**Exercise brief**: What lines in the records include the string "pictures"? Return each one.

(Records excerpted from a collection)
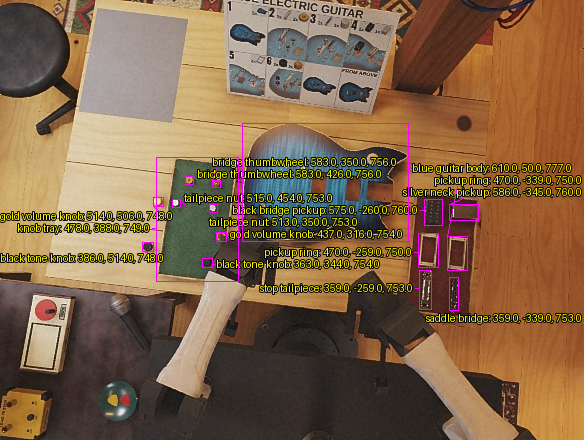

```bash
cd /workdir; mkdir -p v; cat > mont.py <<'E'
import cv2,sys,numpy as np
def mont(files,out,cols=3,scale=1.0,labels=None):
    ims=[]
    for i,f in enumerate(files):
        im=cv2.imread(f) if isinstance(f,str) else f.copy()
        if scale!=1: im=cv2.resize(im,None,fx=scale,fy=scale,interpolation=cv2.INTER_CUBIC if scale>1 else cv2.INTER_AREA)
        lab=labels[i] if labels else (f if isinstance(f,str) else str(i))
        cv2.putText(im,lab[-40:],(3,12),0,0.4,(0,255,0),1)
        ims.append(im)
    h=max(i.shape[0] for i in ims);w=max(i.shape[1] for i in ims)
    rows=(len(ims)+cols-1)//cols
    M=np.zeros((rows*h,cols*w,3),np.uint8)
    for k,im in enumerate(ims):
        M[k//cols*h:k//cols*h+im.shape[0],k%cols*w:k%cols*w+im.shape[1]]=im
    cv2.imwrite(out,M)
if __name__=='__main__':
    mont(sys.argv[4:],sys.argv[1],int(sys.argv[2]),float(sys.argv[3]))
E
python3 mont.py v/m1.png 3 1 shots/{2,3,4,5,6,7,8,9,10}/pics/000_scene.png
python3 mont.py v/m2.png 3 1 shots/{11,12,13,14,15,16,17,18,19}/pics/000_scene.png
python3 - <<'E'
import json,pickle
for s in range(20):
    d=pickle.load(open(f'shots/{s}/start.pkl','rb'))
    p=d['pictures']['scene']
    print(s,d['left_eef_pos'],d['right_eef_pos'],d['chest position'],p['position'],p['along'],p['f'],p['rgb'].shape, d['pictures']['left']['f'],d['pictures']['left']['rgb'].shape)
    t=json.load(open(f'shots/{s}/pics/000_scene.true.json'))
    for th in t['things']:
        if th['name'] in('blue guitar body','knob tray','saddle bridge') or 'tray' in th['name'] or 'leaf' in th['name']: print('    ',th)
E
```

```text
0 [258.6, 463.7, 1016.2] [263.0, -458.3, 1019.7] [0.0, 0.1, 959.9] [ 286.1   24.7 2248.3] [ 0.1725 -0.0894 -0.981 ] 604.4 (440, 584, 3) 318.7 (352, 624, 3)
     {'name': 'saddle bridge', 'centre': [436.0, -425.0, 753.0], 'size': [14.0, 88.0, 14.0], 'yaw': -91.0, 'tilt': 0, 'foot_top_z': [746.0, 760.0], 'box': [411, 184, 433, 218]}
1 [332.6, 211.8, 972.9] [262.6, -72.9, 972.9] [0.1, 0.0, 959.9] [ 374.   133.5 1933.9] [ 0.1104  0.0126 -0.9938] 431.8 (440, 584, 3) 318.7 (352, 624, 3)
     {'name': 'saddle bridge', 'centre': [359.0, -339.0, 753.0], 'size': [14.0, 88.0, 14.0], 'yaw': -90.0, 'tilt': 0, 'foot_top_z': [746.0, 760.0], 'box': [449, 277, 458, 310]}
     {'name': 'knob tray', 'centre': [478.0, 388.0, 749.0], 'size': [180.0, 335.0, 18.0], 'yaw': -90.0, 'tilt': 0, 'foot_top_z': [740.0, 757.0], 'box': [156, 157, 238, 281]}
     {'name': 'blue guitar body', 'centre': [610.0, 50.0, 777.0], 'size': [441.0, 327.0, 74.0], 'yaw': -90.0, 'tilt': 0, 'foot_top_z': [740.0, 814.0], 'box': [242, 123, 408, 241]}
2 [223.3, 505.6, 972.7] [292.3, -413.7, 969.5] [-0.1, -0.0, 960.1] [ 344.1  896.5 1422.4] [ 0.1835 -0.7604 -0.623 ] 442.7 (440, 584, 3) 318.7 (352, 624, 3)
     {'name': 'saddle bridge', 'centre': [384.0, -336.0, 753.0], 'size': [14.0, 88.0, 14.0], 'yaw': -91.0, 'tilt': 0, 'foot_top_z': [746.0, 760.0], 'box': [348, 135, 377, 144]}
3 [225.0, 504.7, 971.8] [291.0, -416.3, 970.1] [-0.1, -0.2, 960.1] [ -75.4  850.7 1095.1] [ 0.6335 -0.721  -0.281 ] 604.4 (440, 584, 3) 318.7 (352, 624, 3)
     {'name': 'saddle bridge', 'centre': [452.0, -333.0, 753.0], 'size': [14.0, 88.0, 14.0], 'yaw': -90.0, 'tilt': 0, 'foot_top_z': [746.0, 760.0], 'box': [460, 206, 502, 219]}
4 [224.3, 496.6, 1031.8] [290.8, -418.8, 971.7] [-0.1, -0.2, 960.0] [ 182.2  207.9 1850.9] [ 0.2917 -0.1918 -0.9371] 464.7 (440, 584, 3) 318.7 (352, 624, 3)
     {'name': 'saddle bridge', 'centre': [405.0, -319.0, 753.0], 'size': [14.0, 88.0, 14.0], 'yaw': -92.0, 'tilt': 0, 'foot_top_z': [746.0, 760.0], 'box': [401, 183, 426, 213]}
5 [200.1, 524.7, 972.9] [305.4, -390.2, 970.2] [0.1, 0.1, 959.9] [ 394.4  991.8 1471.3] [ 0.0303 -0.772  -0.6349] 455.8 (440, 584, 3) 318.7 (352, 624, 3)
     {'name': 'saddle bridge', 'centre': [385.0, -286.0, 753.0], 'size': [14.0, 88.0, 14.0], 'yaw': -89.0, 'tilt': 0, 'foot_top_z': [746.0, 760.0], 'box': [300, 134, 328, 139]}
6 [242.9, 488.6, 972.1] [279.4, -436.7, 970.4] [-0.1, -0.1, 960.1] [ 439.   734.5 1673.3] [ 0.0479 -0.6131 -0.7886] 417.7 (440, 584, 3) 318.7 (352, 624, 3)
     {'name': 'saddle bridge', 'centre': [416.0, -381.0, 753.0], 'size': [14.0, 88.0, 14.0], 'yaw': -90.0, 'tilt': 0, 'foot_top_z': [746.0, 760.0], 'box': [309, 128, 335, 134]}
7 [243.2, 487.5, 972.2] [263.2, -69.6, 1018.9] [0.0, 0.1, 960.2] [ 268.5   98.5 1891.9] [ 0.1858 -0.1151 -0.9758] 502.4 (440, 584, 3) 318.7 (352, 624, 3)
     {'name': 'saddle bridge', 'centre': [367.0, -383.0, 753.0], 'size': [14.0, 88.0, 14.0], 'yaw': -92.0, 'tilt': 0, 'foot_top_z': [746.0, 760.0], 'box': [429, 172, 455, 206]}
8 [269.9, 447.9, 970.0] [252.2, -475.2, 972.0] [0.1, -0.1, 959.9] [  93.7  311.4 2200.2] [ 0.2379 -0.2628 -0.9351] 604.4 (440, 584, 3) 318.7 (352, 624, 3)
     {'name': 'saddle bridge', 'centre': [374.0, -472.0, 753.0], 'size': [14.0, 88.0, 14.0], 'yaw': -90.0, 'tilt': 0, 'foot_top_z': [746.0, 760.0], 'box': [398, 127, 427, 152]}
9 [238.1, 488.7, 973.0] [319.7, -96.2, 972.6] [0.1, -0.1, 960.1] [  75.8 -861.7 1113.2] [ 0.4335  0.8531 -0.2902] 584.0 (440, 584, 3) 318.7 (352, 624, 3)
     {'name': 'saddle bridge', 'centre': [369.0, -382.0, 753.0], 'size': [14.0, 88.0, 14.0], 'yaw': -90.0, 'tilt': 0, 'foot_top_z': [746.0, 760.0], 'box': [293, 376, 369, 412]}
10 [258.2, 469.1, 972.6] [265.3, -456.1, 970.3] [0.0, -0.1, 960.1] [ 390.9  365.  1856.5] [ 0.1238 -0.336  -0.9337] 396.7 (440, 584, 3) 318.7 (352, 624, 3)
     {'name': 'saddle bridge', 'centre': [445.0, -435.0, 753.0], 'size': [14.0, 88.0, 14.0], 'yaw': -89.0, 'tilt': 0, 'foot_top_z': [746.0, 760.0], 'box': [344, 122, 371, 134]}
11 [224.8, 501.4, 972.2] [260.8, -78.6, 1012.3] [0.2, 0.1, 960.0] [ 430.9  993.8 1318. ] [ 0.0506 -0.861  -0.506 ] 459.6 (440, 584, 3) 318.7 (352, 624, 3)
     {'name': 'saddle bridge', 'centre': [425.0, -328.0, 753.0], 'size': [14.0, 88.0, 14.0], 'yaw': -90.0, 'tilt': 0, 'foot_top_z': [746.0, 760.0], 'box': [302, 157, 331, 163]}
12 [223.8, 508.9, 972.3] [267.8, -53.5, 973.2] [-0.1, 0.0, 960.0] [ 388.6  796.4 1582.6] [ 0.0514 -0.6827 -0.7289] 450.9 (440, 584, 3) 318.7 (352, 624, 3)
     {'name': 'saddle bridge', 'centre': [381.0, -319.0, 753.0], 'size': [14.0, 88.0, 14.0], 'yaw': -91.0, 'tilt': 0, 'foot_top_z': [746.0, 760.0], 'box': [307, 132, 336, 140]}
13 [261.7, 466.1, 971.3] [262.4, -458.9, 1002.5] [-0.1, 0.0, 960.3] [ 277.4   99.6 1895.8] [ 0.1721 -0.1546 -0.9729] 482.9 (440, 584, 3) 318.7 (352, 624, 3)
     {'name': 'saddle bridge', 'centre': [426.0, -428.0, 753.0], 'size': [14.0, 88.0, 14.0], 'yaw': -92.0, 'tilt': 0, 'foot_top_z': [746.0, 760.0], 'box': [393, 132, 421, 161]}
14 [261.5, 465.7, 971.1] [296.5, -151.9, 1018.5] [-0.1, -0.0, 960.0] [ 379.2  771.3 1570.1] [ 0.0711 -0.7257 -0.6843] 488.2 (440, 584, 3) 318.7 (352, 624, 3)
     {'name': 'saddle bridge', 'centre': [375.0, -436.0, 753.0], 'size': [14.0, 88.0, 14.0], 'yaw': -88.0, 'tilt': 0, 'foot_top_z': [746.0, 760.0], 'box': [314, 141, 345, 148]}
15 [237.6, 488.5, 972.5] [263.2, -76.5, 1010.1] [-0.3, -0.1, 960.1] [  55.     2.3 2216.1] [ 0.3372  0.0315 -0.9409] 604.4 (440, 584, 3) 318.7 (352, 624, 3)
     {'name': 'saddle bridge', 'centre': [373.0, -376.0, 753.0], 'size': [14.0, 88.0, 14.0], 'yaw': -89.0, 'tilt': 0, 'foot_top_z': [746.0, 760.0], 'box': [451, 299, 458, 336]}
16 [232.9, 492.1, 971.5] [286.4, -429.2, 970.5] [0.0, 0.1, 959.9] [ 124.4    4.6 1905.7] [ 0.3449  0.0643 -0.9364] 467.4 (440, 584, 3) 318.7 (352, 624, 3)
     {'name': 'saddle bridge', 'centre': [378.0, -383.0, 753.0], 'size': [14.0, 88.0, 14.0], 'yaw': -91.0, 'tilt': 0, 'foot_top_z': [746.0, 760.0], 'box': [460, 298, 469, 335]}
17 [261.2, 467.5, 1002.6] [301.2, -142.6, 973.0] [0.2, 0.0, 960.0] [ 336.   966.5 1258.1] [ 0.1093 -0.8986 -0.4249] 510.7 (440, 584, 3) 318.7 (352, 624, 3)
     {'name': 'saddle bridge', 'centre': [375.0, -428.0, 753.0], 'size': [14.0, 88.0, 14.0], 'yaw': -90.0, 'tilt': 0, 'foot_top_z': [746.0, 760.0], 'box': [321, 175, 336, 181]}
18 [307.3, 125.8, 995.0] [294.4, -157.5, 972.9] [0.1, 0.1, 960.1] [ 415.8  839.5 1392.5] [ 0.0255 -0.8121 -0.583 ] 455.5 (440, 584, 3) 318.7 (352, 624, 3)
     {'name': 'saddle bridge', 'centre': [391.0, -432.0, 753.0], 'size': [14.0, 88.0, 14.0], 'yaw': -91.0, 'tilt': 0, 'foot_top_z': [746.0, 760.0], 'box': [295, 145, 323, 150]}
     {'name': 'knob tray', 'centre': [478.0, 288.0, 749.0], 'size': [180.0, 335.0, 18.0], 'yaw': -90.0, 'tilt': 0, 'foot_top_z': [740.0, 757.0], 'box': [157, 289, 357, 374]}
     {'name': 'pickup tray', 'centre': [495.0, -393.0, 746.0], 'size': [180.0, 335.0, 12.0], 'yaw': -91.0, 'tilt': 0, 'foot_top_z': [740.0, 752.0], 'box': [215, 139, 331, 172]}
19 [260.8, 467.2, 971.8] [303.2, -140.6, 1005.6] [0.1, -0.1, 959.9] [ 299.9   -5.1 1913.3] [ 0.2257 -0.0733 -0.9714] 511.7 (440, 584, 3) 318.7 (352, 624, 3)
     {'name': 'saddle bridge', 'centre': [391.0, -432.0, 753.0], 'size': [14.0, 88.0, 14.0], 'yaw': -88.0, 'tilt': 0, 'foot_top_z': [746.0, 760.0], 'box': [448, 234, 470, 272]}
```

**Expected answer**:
    p=d['pictures']['scene']
    print(s,d['left_eef_pos'],d['right_eef_pos'],d['chest position'],p['position'],p['along'],p['f'],p['rgb'].shape, d['pictures']['left']['f'],d['pictures']['left']['rgb'].shape)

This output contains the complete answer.